Pan African Congress

  • It was a global movement championed by several international organizations and individuals. They believed that all people of African descent shared a common identity and their struggles against slavery , racism, and colonialism were also common. The proponents of Pan-African movement included the likes of Edward Wilmot Blyden, and W.E.B. Dubois. Their main aim was to bring all peoples of African descent together to discuss inequalities faced by Africans the world over.
  • W. E.B. Dubois convened the first Pan-African congress at Paris in 1919 during the Paris Peace Conference. The congress passed resolutions demanding equal political rights for the Blacks in the US and other parts of the world and the right of self -determination for the African people . Several other congresses were held in later years (1921, 1923 , and 1927). Marcus Garvey ( from Jamaica) also started another Pan-African Movement . He laid the foundation of Universal Negro Improvement Association, in 1914, calling for developing a sense of pride among the Black people all across the globe.

Negritude Movement

  • The Negritude Movement was the culmination and emergence of a sense of pride, dignity and self -esteem among the peoples of African descent. It also got impetus from various anti-imperialist movements in Europe and Marcus Garvey’s Universal Negro Improvement Association.
  • The Negritude movement was influenced by the Harlem Renaissance or New Negro Movement. It was a cultural, social and artistic movement started in Harlem, New York in 1920 s.
  • The Negrito Movement was also a literary movement ( 1930s and 1940s) against the colonial rule, especially French. It was engendered among French-speaking African and Caribbean writers living in Paris. It was a product of black writers coming together, through the French language, to assert their cultural identity. The leading figures of this movement were Leopold Sedar Senghor (elected first president of the Republic of Senegal in 1960), Aime Cesaire from Martinique, and, Leon Damas from French Guiana.
  • From a political viewpoint, it was an important step towards the rejection of colonialism. Emerging at the cusp of African independence movements, Negritude made an impact on how the colonized viewed themselves.

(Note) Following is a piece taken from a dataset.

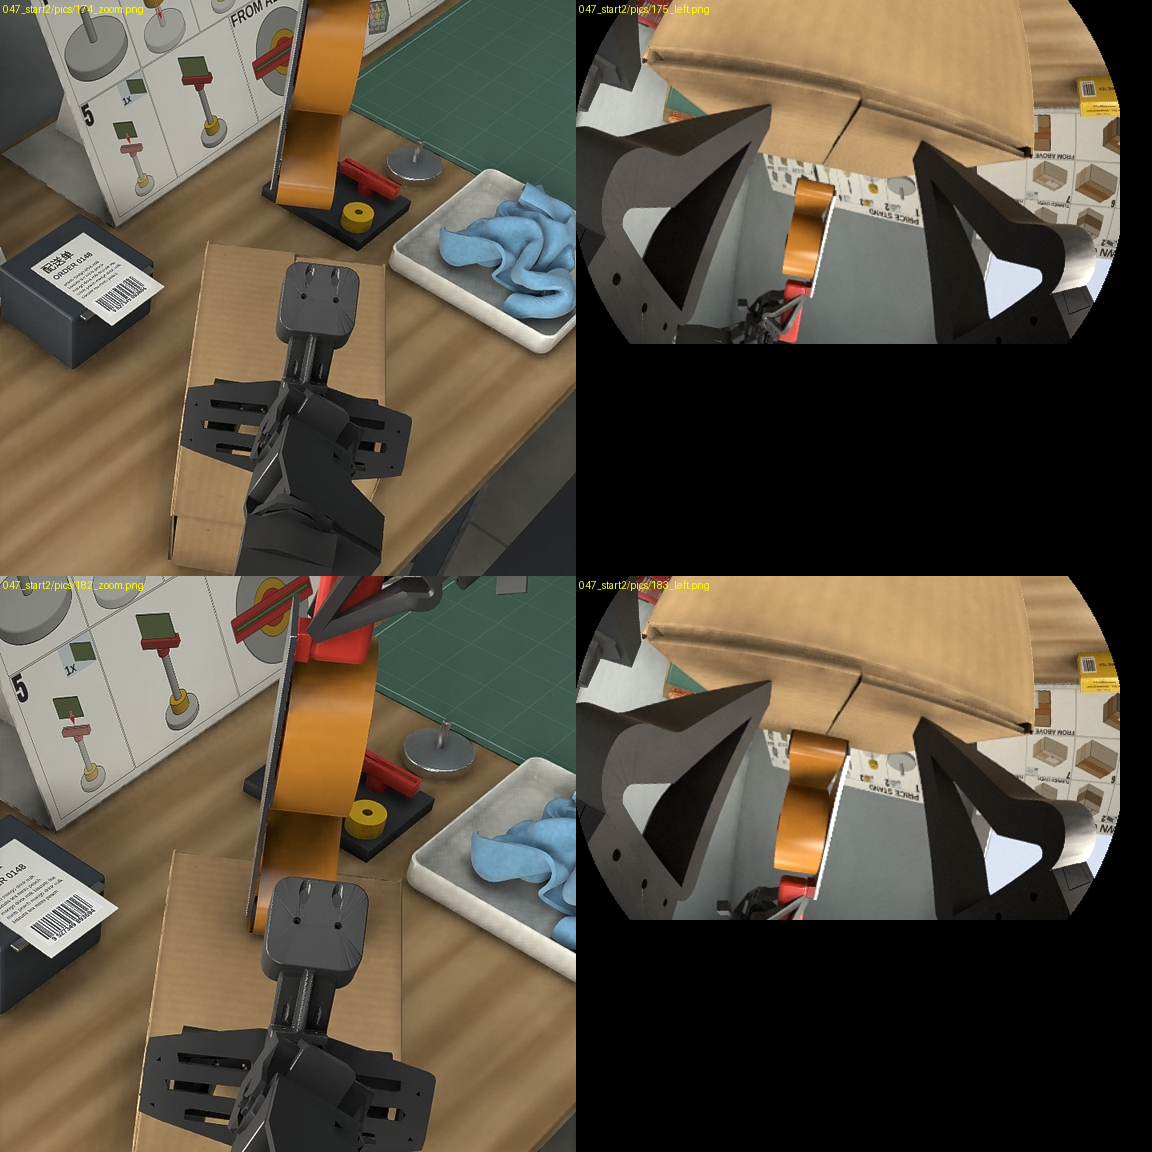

Racial Oppression in South Africa

  • The establishment of a Pact Government (1924) in South Africa under the Nationalist Party as the governing party witnessed the introduction of a brutal policy termed as Apartheid ’. This led to cementing of racial oppression in South Africa during the interwar period.
  • In 1910, the Union of South Africa was established, and the previously separate colonies of the Cape, Natal, Transvaal and the Orange Free State became provinces in the Union.
  • The Nationalist Party, established in 1915, became one of the prominent political outfits of the states of South Africa. It was further strengthened during and after the First World War. It became the governing party of South Africa from 1948 until 1994, and was disbanded in 2005. Its policies , other than apartheid, included the establishment of a South African Republic, and, the promotion of Afrikaner (Boers) culture.
  • Under the influence of the White rulers (the Pact Government), various dictums and laws were passed undermining the rights of the Blacks. They were forced to leave the fertile land, carry identity cards and even abandon jobs. The blacks were also forced to live in areas under horrible conditions and were restricted to visit several areas. Formation of Trade Unions by Blacks were banned and were paid far less than the whites. No franchise was awarded to them.
  • Numerous organizations like the African National Congress and the South African Indian Congress raised their voices against these brutalities. The All Africa Convention was also held with an aim of promoting African rights through boycott.

Latin America

  • The economic growth and the political calmness experienced by the Latin American countries in the 19th century came to an end as 20th, century unveiled. The war and its aftermath had a ravaging impact on the Latin American countries as both internal and external challenges started raising their heads. Latin America’s ever close incorporation in the world economy also proved disastrous.
  • The interwar period witnessed growing communists, workers ’, peasants’, democratic, and, left wing movements in the Latin America. Several political uprisings also took place against the puppet governments, as was the case in Nicaragua. However , some of these uprisings gave way to the demagogic leaders, and, hence, the dictatorship .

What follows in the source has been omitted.